I J, nos autos de acção declarativa com processo ordinário que lhe são movidos por M, requereu a prorrogação de prazo para apresentação das suas alegações, no âmbito do recurso de Apelação que interpôs da sentença proferida nos mesmos, por justo impedimento da sua Mandatária, o que lhe veio a ser indeferido.

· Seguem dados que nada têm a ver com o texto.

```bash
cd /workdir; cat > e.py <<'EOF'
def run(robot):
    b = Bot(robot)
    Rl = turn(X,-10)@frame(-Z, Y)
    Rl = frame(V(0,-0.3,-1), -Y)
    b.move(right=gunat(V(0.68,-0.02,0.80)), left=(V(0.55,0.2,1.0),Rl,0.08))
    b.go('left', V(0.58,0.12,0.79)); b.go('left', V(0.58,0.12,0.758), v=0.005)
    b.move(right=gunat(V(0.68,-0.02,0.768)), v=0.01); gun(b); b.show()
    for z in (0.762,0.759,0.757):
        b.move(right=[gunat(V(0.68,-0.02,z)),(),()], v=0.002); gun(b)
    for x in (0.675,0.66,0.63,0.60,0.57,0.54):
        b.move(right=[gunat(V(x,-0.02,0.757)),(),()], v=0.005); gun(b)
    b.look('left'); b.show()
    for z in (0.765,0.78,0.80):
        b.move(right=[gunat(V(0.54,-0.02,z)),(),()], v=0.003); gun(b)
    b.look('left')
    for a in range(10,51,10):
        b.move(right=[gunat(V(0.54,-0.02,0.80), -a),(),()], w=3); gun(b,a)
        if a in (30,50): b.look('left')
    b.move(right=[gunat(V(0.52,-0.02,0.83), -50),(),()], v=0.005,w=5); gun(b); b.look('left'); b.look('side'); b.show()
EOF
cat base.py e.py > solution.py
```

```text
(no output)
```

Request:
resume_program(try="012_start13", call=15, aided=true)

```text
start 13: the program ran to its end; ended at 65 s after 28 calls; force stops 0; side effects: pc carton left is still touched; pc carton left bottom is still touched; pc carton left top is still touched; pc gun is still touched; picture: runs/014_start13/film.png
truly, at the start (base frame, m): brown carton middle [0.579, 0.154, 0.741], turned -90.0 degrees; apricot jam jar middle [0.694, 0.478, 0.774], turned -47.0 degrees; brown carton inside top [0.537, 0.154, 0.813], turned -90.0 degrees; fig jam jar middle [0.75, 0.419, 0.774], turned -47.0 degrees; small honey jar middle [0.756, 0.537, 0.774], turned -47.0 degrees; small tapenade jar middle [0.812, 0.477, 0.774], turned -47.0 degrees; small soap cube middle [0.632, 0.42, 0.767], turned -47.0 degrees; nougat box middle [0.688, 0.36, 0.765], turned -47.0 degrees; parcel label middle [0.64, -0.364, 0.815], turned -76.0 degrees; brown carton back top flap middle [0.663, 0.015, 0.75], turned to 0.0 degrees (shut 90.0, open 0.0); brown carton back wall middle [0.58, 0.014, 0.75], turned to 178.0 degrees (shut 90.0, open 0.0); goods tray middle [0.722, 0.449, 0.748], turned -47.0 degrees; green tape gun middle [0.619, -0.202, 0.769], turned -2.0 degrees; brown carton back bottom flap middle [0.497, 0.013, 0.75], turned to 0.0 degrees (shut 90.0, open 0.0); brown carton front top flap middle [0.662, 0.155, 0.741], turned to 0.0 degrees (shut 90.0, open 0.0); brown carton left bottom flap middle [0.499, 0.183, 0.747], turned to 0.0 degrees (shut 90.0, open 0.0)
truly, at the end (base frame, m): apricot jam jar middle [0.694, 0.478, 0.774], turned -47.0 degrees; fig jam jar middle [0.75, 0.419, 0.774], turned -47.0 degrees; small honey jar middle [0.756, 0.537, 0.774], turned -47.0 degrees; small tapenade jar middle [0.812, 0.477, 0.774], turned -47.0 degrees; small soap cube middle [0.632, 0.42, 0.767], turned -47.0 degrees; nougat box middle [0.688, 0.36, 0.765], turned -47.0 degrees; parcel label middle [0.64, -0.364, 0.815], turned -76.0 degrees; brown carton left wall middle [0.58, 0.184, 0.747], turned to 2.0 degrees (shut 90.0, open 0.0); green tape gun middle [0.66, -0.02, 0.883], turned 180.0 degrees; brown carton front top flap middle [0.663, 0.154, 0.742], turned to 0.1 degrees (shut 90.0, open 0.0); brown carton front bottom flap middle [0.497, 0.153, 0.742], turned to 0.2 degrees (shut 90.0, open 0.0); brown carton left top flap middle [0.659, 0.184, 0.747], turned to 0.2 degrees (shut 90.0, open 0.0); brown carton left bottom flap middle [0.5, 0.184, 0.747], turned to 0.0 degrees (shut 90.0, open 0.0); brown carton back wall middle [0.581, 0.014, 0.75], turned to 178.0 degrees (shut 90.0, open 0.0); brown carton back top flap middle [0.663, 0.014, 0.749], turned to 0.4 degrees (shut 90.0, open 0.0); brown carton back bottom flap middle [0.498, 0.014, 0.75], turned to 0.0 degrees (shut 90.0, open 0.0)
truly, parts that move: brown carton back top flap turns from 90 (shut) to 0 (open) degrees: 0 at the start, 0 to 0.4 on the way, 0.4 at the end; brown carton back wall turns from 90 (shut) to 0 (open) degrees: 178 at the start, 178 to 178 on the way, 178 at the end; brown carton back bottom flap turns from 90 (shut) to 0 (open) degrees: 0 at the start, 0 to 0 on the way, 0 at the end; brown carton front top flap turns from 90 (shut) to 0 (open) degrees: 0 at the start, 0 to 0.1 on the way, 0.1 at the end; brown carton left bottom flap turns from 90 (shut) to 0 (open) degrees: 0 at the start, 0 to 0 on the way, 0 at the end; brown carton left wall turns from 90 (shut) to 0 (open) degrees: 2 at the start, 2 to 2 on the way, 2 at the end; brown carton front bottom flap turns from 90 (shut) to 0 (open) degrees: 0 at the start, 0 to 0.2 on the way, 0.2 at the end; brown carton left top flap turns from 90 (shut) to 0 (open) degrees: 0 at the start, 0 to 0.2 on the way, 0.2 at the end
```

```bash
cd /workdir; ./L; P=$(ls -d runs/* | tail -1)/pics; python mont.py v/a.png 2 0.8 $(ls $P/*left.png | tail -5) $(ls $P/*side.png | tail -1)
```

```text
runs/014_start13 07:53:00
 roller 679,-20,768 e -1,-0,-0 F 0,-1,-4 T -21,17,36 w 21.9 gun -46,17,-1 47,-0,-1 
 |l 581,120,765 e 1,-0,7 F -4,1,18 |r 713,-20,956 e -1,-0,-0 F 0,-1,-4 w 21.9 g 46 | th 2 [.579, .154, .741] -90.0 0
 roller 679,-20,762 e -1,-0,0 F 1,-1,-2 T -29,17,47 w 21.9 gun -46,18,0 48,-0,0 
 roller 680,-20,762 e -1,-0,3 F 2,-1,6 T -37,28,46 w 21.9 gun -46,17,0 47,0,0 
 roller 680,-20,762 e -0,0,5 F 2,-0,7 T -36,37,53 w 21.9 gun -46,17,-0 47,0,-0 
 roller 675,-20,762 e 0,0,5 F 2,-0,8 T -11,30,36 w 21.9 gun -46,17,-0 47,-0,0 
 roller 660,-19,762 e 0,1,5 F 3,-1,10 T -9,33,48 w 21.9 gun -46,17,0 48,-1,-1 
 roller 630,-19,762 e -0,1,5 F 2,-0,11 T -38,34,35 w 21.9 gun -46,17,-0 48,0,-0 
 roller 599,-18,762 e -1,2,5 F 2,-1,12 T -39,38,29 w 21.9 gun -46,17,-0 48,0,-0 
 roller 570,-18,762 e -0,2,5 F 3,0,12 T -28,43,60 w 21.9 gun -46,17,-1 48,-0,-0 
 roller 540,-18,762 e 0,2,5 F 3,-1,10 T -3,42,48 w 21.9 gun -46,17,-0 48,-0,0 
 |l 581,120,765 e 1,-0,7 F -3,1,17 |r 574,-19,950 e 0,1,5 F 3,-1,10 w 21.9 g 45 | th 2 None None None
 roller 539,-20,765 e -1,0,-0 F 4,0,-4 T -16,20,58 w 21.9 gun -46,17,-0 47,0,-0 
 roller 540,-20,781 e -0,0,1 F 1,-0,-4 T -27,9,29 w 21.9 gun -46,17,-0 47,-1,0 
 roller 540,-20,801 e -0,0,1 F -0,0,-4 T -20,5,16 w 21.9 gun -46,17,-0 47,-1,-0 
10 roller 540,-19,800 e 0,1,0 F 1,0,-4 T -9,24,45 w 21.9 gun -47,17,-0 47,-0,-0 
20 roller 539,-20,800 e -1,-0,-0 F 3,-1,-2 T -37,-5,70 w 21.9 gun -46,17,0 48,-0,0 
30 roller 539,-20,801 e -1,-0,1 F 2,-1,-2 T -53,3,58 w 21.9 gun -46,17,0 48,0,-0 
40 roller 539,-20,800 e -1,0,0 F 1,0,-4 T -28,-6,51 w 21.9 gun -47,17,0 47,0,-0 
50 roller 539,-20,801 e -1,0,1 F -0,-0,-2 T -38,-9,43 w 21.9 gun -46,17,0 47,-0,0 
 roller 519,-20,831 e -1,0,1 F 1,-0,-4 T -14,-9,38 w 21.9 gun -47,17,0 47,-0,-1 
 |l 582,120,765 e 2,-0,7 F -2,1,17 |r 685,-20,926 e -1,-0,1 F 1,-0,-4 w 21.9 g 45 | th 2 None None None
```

Inconformado com tal despacho, agravou, apresentando as seguintes conclusões:
- A Advogada Signatária requereu ao Tribunal nos termos do disposto no n° 5 do art°. 486° do CPC, aplicável ex vi do disposto no art°. 504° do mesmo diploma legal, a prorrogação do prazo para apresentar as alegações do recurso interposto da sentença proferida, cuja admissão lhe foi notificada pela secretaria em 17-10-05.
- Alegou para o efeito que padece de retinopatia diabética, tendo no dia 10 do mês de Novembro de 2005, sido submetida com urgência a uma intervenção cirúrgica ao olho esquerdo, encontrando-se nessa altura incapacitada para ler ou escrever, entre outras tarefas que necessitassem da visão.
- Alegou, ainda, ter sido intervencionada cirurgicamente ao olho direito no dia 25 de Agosto ultimo (2005), e ainda estar em fase de recuperação.
- Concluiu, por fim, existir justo impedimento para a prorrogação do prazo legal da elaboração das Alegações de Recurso.
- Em 18 de Novembro de 2005 a Advogada Signatária juntou aos autos a Declaração Médica que protestara juntar, na qual é referido o seguinte: “I, submetida a cirurgia vitrectomia no dia 10-11-05, deve ser dispensada das suas funções laborais por um período de 1 (um) mês.".
- Não obstante, o Tribunal decidiu que não existia fundamento legal para deferir a prorrogação do prazo para apresentação das alegações de Recurso, alegando, para mais, que não houve acordo da outra parte, e antes, haveria, eventualmente fundamento para a prática extemporânea do acto atenta a declaração médica apresentada, porém, como não foi isso o requerido, indeferiu-o, atenta a falta de fundamento legal.
- No entendimento do Tribunal os art°s. 486°, n°s. 4 e 5 e 504° do CPC não são aplicaveis ao caso presente.
- No entanto e não se concedendo tal, sempre existiria justo impedimento à prática atempada do acto, nos termos previsto no artº 146°, n° 1 do CPC na redacção do Decreto-Lei 329-A/95 de 12 de Dezembro.
- Devendo, salvo melhor entendimento, o Tribunal, em obediência ao Principio da Adequação Formal, previsto no artº 265°-A do CPC, determinar a prática dos actos que entendesse melhor se ajustavam ao fim requerido pelo R.
- Além de que, segundo jurisprudência formada, com a reforma do CPC o justo impedimento se relaciona com o principio da cooperação estabelecido no art°. 266° do CPC.
- No entanto sempre se dirá que o art°. 504° do CPC sendo especial em relação ao regime geral do artº 147° do CPC, admite a possibilidade de prorrogação do prazo para apresentação dos articulados subsequentes à contestação, ao contrário do que é entendido pelo Tribunal.
- Sendo que tal prorrogação não se verificou, não porque o Tribunal entendesse que a mesma não era justificável, mas porque, não foi requerida nos termos legais devidos.
- Sofrendo a advogada do Réu de retinopatia diabética, que envolve sempre, nas situações agudas da doença a intervenção cirúrgica devido ao sangramento do olho, aquela ficaria sempre sem visão, tal como ficou e, por conseguinte incapacitada para as suas funções laborais.
- Pelo que, existia motivo ponderoso que impedia a advogada do Réu da prática do acto.
- A decisão recorrida viola o disposto nos arts. 146°, n°1, 147° n° 2, 176°, n°s 5 e 6, 265°-A, 266°, 486°, e n° 5 do 504°, todos do CPC.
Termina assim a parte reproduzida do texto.